Higher inflows of replenishment LSFO cargoes in Singapore due to workable East-West arbitrage margins have weighed on prices amid slower bunker demand.

Platts, part of S&P Global Commodity Insights, assessed the upstream FOB Singapore marine fuel 0.5%S cargo value against the corresponding 380 CST HSFO assessment, called the Hi-5 spread, at $94.09/mt on Nov. 26, narrowing $7.86/mt on the day.

The spread was the narrowest since $90.04/mt on June 24.

Traders said bunker demand has slowed due to a weaker economic growth outlook in Asia in the near term and geopolitical tensions along the Red Sea due to the Iran-Israel conflict, leading to a drop in the delivered LSFO premiums.
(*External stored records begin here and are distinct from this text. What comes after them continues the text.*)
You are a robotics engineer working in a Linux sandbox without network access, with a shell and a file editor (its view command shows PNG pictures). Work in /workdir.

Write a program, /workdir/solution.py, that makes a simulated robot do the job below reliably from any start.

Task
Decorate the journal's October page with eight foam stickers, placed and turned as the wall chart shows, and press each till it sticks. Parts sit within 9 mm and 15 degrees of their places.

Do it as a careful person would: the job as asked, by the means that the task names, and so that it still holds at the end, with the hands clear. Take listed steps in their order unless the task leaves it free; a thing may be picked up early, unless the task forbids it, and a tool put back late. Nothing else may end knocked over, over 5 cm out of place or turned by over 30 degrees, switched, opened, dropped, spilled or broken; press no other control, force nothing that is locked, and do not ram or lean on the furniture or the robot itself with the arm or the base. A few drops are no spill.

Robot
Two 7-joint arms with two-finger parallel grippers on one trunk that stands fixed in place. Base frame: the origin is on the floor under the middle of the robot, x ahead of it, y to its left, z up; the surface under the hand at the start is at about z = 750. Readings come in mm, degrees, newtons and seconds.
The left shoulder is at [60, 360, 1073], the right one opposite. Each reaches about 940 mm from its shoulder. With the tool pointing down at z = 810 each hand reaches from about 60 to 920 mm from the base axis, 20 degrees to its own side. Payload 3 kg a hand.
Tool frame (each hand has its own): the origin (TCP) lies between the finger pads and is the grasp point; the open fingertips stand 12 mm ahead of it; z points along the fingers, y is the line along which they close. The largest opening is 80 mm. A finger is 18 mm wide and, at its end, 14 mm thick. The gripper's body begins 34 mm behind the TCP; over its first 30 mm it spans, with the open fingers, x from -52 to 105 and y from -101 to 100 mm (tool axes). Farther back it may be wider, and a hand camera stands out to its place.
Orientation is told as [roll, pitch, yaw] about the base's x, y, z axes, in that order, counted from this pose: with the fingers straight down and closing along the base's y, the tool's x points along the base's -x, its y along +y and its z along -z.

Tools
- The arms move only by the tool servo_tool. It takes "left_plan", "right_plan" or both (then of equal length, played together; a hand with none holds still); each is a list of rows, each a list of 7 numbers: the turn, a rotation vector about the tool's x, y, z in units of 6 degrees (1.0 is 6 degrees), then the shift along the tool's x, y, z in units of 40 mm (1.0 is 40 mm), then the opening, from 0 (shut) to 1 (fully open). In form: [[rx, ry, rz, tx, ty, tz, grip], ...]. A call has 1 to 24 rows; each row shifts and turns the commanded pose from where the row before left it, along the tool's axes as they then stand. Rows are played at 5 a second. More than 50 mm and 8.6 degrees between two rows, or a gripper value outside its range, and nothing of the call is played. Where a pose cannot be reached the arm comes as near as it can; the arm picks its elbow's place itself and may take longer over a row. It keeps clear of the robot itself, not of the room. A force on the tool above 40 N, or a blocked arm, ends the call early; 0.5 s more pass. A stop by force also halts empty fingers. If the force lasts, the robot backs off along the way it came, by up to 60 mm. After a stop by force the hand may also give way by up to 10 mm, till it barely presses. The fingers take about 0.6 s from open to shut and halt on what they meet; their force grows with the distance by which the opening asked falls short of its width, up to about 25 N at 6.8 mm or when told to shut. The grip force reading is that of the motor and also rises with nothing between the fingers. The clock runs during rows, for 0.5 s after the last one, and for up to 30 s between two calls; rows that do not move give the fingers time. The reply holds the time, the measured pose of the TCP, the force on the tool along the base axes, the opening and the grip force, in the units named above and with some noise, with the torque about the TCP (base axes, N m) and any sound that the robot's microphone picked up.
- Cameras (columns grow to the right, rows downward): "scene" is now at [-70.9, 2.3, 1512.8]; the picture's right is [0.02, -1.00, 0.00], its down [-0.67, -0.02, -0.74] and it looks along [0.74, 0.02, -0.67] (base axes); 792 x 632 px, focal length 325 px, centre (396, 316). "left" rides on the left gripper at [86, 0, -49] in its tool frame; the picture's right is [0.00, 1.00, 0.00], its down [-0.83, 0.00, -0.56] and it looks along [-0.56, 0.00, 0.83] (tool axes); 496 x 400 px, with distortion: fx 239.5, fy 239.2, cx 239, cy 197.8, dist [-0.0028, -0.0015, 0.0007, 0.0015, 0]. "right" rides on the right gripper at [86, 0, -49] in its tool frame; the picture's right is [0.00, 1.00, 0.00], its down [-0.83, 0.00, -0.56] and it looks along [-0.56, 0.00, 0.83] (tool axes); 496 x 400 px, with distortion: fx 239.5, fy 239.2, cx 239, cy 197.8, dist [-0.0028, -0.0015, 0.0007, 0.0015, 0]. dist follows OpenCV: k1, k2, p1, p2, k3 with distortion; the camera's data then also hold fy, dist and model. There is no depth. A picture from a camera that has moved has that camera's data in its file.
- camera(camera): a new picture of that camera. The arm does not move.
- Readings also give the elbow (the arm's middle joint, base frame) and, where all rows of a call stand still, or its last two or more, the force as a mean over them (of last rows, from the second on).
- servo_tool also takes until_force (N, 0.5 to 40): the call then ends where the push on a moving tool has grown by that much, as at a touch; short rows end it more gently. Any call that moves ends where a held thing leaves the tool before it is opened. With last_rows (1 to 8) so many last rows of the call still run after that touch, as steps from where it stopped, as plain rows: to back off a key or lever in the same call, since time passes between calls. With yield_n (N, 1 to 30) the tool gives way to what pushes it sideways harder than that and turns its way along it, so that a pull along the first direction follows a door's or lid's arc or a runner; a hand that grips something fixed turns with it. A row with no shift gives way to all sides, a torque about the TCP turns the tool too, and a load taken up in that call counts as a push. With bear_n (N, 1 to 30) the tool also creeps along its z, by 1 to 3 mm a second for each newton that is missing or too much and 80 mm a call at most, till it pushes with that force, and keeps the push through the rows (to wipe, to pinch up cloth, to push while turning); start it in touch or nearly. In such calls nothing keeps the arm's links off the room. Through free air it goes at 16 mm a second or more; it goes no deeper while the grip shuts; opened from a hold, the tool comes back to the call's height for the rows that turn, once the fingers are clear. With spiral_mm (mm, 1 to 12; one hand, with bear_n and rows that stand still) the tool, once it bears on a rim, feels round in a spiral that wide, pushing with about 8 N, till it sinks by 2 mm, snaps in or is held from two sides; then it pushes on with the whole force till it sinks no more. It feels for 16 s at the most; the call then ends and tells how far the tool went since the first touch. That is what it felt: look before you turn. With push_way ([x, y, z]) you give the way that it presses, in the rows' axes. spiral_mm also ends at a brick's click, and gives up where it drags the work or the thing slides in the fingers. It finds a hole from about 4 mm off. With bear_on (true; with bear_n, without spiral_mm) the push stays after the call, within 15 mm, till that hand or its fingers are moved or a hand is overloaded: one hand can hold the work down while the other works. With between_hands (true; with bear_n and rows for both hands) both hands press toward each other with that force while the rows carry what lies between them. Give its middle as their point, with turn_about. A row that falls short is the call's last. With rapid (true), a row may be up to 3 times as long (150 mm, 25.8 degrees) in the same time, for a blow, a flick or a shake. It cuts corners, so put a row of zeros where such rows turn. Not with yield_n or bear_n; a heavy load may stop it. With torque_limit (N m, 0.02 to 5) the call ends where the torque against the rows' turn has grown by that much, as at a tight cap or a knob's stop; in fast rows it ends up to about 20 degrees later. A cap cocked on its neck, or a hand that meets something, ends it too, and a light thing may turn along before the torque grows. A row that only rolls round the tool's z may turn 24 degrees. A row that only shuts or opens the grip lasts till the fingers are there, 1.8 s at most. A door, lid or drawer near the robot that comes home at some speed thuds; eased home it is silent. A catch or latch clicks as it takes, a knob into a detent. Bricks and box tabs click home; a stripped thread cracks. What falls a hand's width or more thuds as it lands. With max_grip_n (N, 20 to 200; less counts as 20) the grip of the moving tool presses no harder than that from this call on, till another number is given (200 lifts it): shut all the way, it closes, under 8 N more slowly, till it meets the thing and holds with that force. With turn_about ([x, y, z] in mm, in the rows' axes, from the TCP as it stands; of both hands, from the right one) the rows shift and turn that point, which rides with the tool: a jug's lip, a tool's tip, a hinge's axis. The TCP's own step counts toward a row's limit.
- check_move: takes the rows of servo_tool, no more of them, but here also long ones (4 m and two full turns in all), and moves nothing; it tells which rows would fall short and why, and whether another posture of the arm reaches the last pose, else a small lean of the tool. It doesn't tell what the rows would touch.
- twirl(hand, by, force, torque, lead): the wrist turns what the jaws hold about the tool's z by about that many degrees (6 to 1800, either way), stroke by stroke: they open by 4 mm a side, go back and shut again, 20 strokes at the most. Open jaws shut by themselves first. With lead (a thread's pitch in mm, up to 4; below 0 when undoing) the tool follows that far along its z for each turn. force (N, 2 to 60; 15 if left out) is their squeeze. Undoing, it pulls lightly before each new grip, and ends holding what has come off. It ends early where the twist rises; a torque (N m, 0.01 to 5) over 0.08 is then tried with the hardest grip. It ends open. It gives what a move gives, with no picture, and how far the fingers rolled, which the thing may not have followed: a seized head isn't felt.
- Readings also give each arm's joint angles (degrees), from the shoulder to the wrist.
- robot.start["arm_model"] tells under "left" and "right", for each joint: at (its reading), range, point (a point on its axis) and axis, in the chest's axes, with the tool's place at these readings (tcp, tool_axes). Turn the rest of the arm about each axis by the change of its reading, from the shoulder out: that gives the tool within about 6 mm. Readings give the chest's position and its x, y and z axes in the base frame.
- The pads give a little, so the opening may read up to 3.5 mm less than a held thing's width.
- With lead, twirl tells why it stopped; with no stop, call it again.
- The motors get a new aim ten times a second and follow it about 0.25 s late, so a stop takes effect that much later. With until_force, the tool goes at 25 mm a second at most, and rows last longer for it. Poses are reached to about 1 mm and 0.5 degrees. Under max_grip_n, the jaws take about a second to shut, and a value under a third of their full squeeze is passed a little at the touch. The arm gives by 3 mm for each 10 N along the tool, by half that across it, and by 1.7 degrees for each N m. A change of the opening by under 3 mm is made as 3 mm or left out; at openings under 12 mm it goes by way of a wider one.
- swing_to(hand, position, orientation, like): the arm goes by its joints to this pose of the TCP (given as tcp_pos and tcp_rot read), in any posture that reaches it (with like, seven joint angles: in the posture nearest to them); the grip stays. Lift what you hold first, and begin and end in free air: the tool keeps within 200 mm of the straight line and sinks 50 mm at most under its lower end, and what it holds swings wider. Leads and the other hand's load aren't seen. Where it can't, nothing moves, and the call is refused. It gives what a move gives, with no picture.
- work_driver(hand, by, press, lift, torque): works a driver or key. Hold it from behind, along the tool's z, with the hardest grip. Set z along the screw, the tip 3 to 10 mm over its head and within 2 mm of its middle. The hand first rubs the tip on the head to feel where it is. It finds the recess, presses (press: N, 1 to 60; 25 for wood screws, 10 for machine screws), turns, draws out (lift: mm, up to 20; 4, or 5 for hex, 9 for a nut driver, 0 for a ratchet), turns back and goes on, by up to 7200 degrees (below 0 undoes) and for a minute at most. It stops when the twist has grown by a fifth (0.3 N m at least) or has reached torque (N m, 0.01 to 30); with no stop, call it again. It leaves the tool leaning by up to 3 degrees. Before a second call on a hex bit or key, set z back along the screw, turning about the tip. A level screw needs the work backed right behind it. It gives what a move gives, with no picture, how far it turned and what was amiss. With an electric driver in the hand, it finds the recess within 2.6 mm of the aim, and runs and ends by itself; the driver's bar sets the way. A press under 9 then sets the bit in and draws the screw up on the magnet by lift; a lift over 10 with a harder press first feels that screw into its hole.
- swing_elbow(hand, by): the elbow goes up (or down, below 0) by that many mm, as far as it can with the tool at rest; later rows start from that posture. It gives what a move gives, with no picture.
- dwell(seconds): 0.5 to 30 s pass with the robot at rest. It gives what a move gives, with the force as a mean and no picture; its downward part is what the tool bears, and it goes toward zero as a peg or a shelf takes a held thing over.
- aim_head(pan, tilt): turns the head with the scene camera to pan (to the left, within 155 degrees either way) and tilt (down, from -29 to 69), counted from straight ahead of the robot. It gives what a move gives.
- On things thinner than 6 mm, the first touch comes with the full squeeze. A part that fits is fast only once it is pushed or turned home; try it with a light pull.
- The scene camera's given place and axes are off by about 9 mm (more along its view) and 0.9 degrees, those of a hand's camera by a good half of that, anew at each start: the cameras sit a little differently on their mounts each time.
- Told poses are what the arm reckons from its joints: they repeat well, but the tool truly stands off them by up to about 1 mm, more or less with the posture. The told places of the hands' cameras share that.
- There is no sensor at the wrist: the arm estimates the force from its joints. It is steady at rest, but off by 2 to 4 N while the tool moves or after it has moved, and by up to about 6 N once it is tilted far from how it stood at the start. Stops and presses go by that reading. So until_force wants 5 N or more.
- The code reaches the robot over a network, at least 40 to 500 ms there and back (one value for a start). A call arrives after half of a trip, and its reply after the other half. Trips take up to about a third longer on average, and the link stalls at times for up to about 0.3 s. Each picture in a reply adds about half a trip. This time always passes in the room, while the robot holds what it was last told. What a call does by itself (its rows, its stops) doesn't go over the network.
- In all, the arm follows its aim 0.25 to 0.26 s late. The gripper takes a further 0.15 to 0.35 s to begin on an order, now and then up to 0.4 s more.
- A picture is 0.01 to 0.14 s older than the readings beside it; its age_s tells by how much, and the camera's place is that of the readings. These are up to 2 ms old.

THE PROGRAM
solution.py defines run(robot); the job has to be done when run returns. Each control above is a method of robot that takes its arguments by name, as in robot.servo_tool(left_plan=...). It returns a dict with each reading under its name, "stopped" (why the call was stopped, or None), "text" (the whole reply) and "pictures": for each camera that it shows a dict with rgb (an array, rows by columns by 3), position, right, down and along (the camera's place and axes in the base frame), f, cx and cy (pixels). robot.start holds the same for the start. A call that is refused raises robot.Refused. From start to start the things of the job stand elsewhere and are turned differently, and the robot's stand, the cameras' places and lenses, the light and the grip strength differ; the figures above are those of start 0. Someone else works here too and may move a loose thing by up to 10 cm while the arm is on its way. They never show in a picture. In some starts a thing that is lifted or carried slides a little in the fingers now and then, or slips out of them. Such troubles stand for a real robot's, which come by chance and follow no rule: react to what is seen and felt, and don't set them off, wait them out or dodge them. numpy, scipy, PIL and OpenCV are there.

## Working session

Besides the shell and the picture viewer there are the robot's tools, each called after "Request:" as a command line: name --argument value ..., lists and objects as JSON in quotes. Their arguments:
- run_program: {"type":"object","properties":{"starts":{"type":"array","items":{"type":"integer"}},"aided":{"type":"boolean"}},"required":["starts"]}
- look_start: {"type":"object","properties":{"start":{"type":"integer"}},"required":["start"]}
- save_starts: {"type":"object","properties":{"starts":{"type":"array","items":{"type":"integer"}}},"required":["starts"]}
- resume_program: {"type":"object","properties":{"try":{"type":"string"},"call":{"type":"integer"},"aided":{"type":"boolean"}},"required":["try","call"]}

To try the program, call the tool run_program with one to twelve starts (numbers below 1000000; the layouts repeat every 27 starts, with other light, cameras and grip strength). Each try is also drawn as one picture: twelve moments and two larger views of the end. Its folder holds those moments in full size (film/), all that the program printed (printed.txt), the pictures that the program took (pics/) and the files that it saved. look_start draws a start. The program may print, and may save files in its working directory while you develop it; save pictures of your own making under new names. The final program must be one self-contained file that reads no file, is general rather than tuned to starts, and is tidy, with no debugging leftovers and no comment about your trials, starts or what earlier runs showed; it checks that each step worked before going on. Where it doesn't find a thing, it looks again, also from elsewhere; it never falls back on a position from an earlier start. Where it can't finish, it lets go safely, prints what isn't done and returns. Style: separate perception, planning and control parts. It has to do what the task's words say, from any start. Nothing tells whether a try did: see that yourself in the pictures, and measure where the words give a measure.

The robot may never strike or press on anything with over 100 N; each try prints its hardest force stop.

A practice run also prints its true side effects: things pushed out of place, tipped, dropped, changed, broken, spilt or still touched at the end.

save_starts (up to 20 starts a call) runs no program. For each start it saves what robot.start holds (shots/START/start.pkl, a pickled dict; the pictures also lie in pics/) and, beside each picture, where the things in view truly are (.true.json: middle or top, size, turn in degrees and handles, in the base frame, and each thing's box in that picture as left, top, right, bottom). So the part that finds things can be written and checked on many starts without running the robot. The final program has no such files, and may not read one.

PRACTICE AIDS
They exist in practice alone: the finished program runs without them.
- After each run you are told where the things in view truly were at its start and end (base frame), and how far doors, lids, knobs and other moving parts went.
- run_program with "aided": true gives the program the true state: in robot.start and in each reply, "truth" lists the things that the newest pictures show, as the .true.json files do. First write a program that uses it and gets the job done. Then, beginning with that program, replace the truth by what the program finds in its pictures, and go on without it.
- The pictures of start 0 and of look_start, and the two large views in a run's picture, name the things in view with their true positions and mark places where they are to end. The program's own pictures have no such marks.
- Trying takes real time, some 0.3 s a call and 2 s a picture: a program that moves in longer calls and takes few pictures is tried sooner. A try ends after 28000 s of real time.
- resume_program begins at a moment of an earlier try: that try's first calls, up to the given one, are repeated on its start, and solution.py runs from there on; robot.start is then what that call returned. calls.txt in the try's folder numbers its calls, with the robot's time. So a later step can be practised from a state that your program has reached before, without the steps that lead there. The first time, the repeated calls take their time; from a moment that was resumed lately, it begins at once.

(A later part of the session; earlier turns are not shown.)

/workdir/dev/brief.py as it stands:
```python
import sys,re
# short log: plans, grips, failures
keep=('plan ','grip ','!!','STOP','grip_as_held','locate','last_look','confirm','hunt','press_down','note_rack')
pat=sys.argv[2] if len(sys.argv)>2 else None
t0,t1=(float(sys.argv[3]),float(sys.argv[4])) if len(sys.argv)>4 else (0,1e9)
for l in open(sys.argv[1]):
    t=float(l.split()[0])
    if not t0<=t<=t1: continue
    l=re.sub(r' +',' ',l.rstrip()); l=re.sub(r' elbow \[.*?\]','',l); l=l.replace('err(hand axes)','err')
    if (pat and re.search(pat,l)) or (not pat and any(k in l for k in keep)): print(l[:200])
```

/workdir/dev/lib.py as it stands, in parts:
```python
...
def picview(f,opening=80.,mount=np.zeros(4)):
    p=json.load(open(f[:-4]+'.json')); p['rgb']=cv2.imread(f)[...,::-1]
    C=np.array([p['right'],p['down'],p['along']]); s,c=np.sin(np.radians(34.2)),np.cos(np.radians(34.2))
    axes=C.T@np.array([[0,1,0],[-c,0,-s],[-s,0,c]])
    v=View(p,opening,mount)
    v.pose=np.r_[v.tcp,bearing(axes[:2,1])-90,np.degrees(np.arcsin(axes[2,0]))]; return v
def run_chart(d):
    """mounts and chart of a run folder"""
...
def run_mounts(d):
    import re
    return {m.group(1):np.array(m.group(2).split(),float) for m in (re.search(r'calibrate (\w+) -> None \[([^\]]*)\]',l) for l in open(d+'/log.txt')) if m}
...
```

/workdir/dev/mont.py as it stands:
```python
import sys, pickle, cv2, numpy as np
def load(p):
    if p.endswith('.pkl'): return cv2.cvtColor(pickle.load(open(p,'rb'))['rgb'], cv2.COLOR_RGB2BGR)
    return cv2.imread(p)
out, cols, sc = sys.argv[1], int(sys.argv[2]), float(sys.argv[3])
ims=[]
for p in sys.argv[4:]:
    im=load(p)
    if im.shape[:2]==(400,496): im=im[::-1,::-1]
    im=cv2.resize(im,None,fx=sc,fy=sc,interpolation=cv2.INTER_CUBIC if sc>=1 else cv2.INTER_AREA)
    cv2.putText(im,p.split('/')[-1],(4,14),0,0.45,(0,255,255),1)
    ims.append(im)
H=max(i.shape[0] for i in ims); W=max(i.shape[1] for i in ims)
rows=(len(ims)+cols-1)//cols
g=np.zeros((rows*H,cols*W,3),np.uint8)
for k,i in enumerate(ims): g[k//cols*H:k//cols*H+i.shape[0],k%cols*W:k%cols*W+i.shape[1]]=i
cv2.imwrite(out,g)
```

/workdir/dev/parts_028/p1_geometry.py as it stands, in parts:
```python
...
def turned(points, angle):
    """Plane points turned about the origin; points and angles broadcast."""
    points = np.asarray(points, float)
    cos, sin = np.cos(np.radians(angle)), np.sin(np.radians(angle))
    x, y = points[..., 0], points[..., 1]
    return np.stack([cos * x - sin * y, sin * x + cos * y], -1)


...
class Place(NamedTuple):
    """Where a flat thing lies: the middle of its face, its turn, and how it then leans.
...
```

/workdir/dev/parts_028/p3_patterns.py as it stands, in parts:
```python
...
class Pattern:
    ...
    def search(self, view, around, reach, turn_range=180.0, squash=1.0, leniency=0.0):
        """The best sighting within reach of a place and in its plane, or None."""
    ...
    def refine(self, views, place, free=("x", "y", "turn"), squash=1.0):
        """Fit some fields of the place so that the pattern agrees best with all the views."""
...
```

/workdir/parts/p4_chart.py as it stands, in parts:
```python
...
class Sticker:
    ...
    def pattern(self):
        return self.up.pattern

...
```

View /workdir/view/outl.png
Platts assessed the benchmark FOB Singapore marine fuel 0.5%S cargo's cash differential to the Mean of Platts Singapore marine fuel 0.5%S assessment at a premium of $3.53/mt on Nov. 26, down 33 cents/mt on the day and the lowest since $3.35/mt on Aug. 15.

LSFO stocks in Singapore for prompt LSFO supply are expected to remain elevated in the first half of December, with arbitrage arrivals of 600,000 mt or higher, according to industry sources.

The East-West spread between the Singapore marine fuel 0.5%S cargo and the FOB Rotterdam 0.5%S barge assessment widened to an average of $57/mt in November, from $47.46/mt in October.

Some suppliers said they are keen to offer balance-November and December LSFO ex-wharf cargoes at cheaper prices to draw down stocks in the second half of November.

"The lack of December [LSFO] inquiries is quite worrying, there are also not many inquiries [for smaller parcels] flowing in either," a Singapore-based trader said.

However, the Hi-5 spread -- which has averaged $129.64/mt so far in 2024, narrowing 12.3% from the same period in 2023 and more than halving from $261.09/mt in full-year 2022 following the start of the Russia-Ukraine war -- was still viable for scrubber uptake.

"More of our vessels will come fitted with scrubbers in 2025," said a source at a shipping company. "A close to $100/mt spread is surely sufficient enough to install scrubbers to enjoy the cost-savings."

HSFO valuations

HSFO stockpiles have been mostly sufficient in Singapore, with upstream valuations healthier compared with LSFO, supported by stronger demand from term contracts, bunker suppliers said.

Geopolitical tensions due to the Iran-Israel war have strengthened HSFO demand as ships travel longer distances, avoiding the Red Sea.

A Singapore-based trader said Donald Trump's return to office as the US president could lead to some uncertainty for the HSFO market in 2025, amid potential developments in the Russia-Ukraine war.

The availability of Russian and Venezuelan barrels was seen as adequate in Singapore and Malaysia, keeping overall stockpiles healthy, according to traders.

Since the week ended Nov. 22, some larger HSFO suppliers in Singapore have been working to fix deals for early-December inquiries, as their barging slots for very prompt lead times are mostly already committed for term contract nominations.

"[HSFO] demand from term contract clients might still be healthy. Maybe there are fewer vessels buying off the spot market lately," the Singapore-based trader said.

HSFO bunker sales in Singapore, including bio-blended products, rose 11.2% on the month and 19.4% on the year to a record high of 1.84 million mt in October, according to preliminary data from the Maritime and Port Authority of Singapore.